There are so many streaming options available these days, and so many conflicting recommendations, that it’s hard to see through all the crap you could be watching. Each Friday, The Verge’s Cut the Crap column simplifies the choice by sorting through the overwhelming multitude of movies and TV shows on subscription services, and recommending a single perfect thing to watch this weekend.
What to watch
The Ones Below, a 2015 psychological thriller written and directed by prolific playwright, theater director, and TV producer David Farr. Clémence Poésy and Stephen Campbell Moore co-star as Kate and Justin, a happily married, upwardly mobile British couple who are about to have their first child when they strike up a friendship with downstairs neighbors Jon and Theresa (played by David Morrissey and Laura Birn), who are also expecting. After a tragic accident at a dinner party, a rift forms between the two families, as Kate begins to suspect that Theresa is plotting to destroy her life.
Why watch now?
Because Farr’s action series Hanna — based on the movie of the same name, co-written by Farr and Seth Lochhead — debuts on Amazon Prime Video this weekend.
The movie Hanna (directed by Pride & Prejudice and Atonement helmer Joe Wright) didn’t get a lot of hype when it arrived in theaters in America and the UK in spring 2011, but it performed fairly well at the box office, and started building more of a fanbase once it hit home video and cable. Amazon’s take tells a more detailed version of the film’s story about a young girl named Hanna (Saoirse Ronan in the original, Esme Creed-Miles on TV), raised in the chilly northern European wilderness by a fugitive secret agent (Eric Bana on the big screen, and Joel Kinnaman on the small) to be a ruthless killing machine.
This new Hanna replaces the film’s flashy visual style with a greater emphasis on character, stretching a sheltered adolescent’s first engagement with the civilized world (and with her mysterious nemesis, played on TV by Mireille Enos) into extended vignettes that explore her alienation and curiosity. Action fans might find the show a little slow and somber, but those who appreciate mature drama should love how Creed-Miles (the daughter of accomplished actress Samantha Morton) makes the title character into a sympathetic, tragic figure who’s spent her entire life as an unwitting pawn in someone else’s game.
The first Hanna script was written by Lochhead and revised by Farr, but it still shares common themes with Farr’s TV work. As a contributing writer on series like Spooks, Outcasts, McMafia, and Troy: Fall of a City, Farr has often taken the rough outline of genre stories — a spy thriller, a science fiction drama, an international crime saga, a historical action epic — and shaded it with the finer details of the characters’ domestic concerns.

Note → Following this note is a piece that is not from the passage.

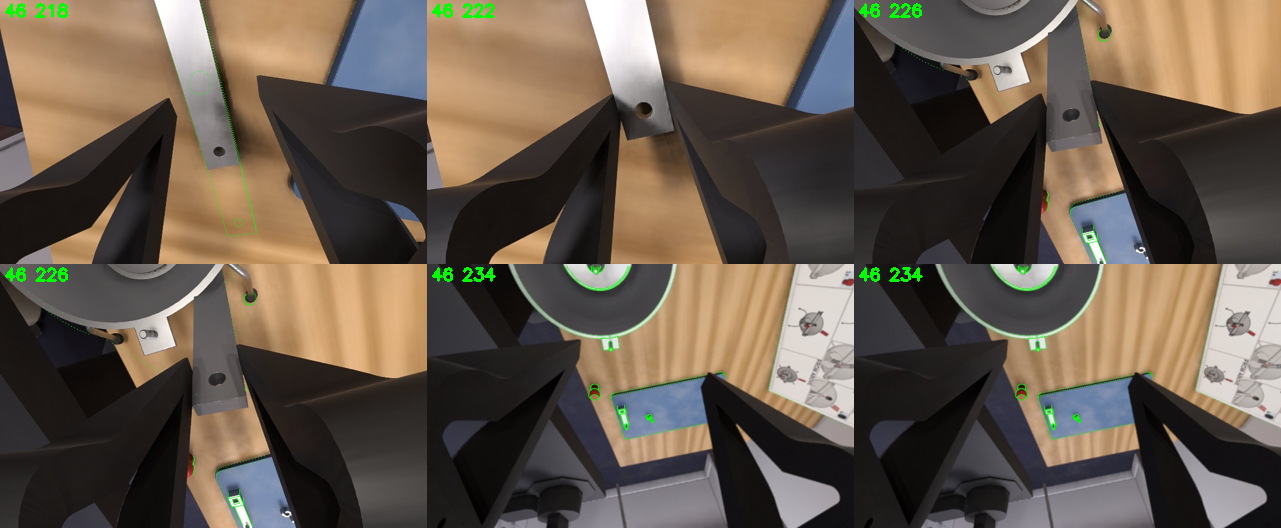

He seems especially drawn to stories about parenting and family bonds, and how they’re affected by extreme life-or-death situations.
The Ones Below is Farr’s only feature film so far as a director (and his only solo movie screenwriting credit), so maybe that’s why it seems to cut more to the core of his thematic preoccupations. The characters in this movie — as in a lot of Farr’s other scripts — are clannish, and fiercely protective of their own territory. Kate, Justin, Jon, and Theresa are warily genial with each other when they first meet, and they go through the motions of becoming friends. Once they’re at odds, they continue to plaster on smiles when they pass each other in their building, but privately, Kate becomes paranoid that her neighbors intend to take everything she has — including her newborn child.
Who it’s for
Fans of “parental angst” thrillers like Rosemary’s Baby and The Hand That Rocks the Cradle.
For the most part, The Ones Below has a modern look. The fashions and locations are very 2015, and Farr and cinematographer Ed Rutherford keep the lighting fairly plain, eschewing deep shadows and dynamic splashes of color. Every now and then, though, Adem Ilhan’s score peppers in some creepy, childlike “la la la”s, and occasionally, Farr and Rutherford indulge in short snap-zooms, like something out of a late-1960s horror movie. The intent appears to be to maintain the tension and shocks of a classic suspense picture without venturing too far outside reality. (At least not until the ending, which does get pretty wild.)
It’s that plausibility factor that makes The Ones Below so effective. Kate experiences mounting anxiety over what she presumes — not wrongly — is seething hostility from Jon and Theresa. Her stress is intensified further by a crying baby, lack of sleep, concern that she’s not a good mother, and insufficient spousal support. Throughout this story, Farr finds that soft spot between the justified fear of an extraordinary threat and what could be dismissed as everyday maternal nerves.
Where to see it
Netflix. Oddly, the film version of Hanna is not available from any of the major subscription services right now — not even Amazon. But Farr’s John le Carré adaptation The Night Manager (directed by Bird Box’s Susanne Bier) is on Amazon. So is “Impossible Planet,” an episode of the anthology series Philip K. Dick’s Electric Dreams that Farr wrote and directed.